On a cold, wet morning during the last week of the year, I am dreaming of the sea. Our travel plans are limited again due to the latest wave of Covid, but music carries me to the coast and I can almost taste the salt...
Above: "Lá Róúil" by the Irish folk duo Zoë Conway and John Mc Intyre, Irish fiddle/bouzouki player Éamon Doorley, and Scottish singer/songwriter Julie Fowlis. The song -- about new days, fresh starts, grief lifted and hope renewed -- was released as a single last year, and will appear on a forthcoming album inspired by Gaelic poetry of Ireland and Scotland.

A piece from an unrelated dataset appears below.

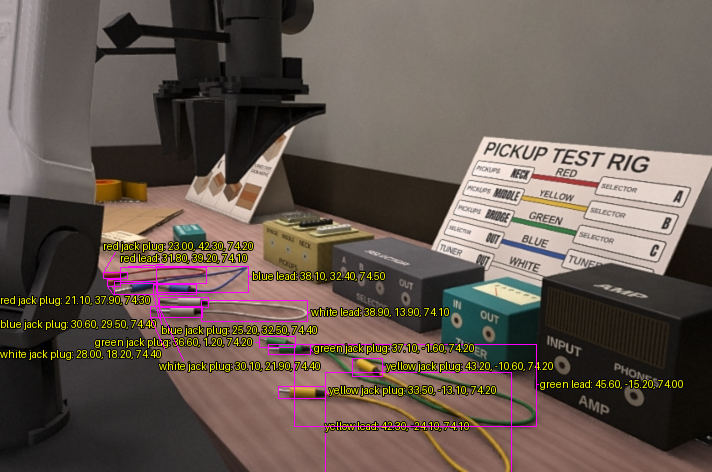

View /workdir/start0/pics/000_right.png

Below: "Òran an Ròin (The Song of the Seal)" sung by Julie Fowlis, from the Outer Hebrides, backed up by Pepín de Muñalén, Barry Kerr and Rubén Bada. "It's a traditional Gaelic song," she says, "from the voice of the seal people or selkies -- creatures who were said to shed their seal skin and take on the human form at certain times of the year. Creatures who moved between the parallel worlds of sea and land, but never truly belonging to either. I learned this from the singing of the Rev William Matheson of North Uist/Edinburgh."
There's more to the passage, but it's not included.